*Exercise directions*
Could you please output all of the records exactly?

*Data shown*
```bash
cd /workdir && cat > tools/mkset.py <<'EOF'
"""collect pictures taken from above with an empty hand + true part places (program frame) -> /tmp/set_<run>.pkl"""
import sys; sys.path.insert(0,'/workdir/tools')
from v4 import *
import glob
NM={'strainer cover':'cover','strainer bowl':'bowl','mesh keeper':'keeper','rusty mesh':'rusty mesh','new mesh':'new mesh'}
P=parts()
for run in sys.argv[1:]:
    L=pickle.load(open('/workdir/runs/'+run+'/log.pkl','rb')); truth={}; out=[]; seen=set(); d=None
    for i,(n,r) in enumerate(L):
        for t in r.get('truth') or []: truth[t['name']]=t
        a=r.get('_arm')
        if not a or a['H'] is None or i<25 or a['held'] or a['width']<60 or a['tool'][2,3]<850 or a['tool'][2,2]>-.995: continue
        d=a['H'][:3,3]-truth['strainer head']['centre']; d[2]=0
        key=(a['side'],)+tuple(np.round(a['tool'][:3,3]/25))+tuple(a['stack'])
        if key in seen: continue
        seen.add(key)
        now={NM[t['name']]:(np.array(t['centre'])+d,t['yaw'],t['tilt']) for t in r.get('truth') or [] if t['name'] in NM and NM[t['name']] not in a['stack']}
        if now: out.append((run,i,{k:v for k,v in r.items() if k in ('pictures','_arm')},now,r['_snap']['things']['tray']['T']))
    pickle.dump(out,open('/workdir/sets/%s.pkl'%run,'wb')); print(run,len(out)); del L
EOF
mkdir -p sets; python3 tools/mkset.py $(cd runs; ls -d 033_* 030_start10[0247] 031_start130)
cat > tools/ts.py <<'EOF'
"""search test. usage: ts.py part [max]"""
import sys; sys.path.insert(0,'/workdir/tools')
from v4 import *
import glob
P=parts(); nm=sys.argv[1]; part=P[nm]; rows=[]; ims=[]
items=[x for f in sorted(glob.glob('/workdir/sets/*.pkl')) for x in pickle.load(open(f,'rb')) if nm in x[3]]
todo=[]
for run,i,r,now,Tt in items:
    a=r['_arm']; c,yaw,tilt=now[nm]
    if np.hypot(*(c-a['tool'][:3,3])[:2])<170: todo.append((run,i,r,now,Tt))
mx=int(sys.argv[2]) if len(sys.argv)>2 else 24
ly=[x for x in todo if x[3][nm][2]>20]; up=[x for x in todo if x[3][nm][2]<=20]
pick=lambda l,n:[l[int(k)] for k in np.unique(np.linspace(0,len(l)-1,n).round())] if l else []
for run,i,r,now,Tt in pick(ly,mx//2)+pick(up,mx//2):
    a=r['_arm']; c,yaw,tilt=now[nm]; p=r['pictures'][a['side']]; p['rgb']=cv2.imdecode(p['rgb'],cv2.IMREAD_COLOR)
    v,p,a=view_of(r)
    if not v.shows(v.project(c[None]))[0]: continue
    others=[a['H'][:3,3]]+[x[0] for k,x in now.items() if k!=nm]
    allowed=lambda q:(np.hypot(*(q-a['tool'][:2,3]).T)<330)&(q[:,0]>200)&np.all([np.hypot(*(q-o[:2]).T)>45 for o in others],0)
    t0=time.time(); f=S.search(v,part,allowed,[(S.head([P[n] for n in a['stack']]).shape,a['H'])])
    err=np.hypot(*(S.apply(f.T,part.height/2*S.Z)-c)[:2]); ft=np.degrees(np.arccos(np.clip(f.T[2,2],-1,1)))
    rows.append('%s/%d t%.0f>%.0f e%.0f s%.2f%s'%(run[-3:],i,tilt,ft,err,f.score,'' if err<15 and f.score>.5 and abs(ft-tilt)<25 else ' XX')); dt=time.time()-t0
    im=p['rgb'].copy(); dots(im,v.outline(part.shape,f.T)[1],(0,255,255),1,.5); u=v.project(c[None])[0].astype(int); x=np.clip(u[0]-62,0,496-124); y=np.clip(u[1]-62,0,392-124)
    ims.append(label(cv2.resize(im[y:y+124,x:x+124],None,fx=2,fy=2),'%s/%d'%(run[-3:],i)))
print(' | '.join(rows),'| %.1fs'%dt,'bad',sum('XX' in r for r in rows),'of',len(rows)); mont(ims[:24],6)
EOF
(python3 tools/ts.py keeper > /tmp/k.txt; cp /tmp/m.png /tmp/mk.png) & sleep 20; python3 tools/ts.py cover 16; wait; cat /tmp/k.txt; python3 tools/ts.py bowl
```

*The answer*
```bash
cd /workdir && cat > tools/mkset.py <<'EOF'
"""collect pictures taken from above with an empty hand + true part places (program frame) -> /tmp/set_<run>.pkl"""
import sys; sys.path.insert(0,'/workdir/tools')
from v4 import *
import glob
NM={'strainer cover':'cover','strainer bowl':'bowl','mesh keeper':'keeper','rusty mesh':'rusty mesh','new mesh':'new mesh'}
P=parts()
for run in sys.argv[1:]:
    L=pickle.load(open('/workdir/runs/'+run+'/log.pkl','rb')); truth={}; out=[]; seen=set(); d=None
    for i,(n,r) in enumerate(L):
        for t in r.get('truth') or []: truth[t['name']]=t
        a=r.get('_arm')
        if not a or a['H'] is None or i<25 or a['held'] or a['width']<60 or a['tool'][2,3]<850 or a['tool'][2,2]>-.995: continue
        d=a['H'][:3,3]-truth['strainer head']['centre']; d[2]=0
        key=(a['side'],)+tuple(np.round(a['tool'][:3,3]/25))+tuple(a['stack'])
        if key in seen: continue
        seen.add(key)
        now={NM[t['name']]:(np.array(t['centre'])+d,t['yaw'],t['tilt']) for t in r.get('truth') or [] if t['name'] in NM and NM[t['name']] not in a['stack']}
        if now: out.append((run,i,{k:v for k,v in r.items() if k in ('pictures','_arm')},now,r['_snap']['things']['tray']['T']))
    pickle.dump(out,open('/workdir/sets/%s.pkl'%run,'wb')); print(run,len(out)); del L
EOF
mkdir -p sets; python3 tools/mkset.py $(cd runs; ls -d 033_* 030_start10[0247] 031_start130)
cat > tools/ts.py <<'EOF'
"""search test. usage: ts.py part [max]"""
import sys; sys.path.insert(0,'/workdir/tools')
from v4 import *
import glob
P=parts(); nm=sys.argv[1]; part=P[nm]; rows=[]; ims=[]
items=[x for f in sorted(glob.glob('/workdir/sets/*.pkl')) for x in pickle.load(open(f,'rb')) if nm in x[3]]
todo=[]
for run,i,r,now,Tt in items:
    a=r['_arm']; c,yaw,tilt=now[nm]
    if np.hypot(*(c-a['tool'][:3,3])[:2])<170: todo.append((run,i,r,now,Tt))
mx=int(sys.argv[2]) if len(sys.argv)>2 else 24
ly=[x for x in todo if x[3][nm][2]>20]; up=[x for x in todo if x[3][nm][2]<=20]
pick=lambda l,n:[l[int(k)] for k in np.unique(np.linspace(0,len(l)-1,n).round())] if l else []
for run,i,r,now,Tt in pick(ly,mx//2)+pick(up,mx//2):
    a=r['_arm']; c,yaw,tilt=now[nm]; p=r['pictures'][a['side']]; p['rgb']=cv2.imdecode(p['rgb'],cv2.IMREAD_COLOR)
    v,p,a=view_of(r)
    if not v.shows(v.project(c[None]))[0]: continue
    others=[a['H'][:3,3]]+[x[0] for k,x in now.items() if k!=nm]
    allowed=lambda q:(np.hypot(*(q-a['tool'][:2,3]).T)<330)&(q[:,0]>200)&np.all([np.hypot(*(q-o[:2]).T)>45 for o in others],0)
    t0=time.time(); f=S.search(v,part,allowed,[(S.head([P[n] for n in a['stack']]).shape,a['H'])])
    err=np.hypot(*(S.apply(f.T,part.height/2*S.Z)-c)[:2]); ft=np.degrees(np.arccos(np.clip(f.T[2,2],-1,1)))
    rows.append('%s/%d t%.0f>%.0f e%.0f s%.2f%s'%(run[-3:],i,tilt,ft,err,f.score,'' if err<15 and f.score>.5 and abs(ft-tilt)<25 else ' XX')); dt=time.time()-t0
    im=p['rgb'].copy(); dots(im,v.outline(part.shape,f.T)[1],(0,255,255),1,.5); u=v.project(c[None])[0].astype(int); x=np.clip(u[0]-62,0,496-124); y=np.clip(u[1]-62,0,392-124)
    ims.append(label(cv2.resize(im[y:y+124,x:x+124],None,fx=2,fy=2),'%s/%d'%(run[-3:],i)))
print(' | '.join(rows),'| %.1fs'%dt,'bad',sum('XX' in r for r in rows),'of',len(rows)); mont(ims[:24],6)
EOF
(python3 tools/ts.py keeper > /tmp/k.txt; cp /tmp/m.png /tmp/mk.png) & sleep 20; python3 tools/ts.py cover 16; wait; cat /tmp/k.txt; python3 tools/ts.py bowl
```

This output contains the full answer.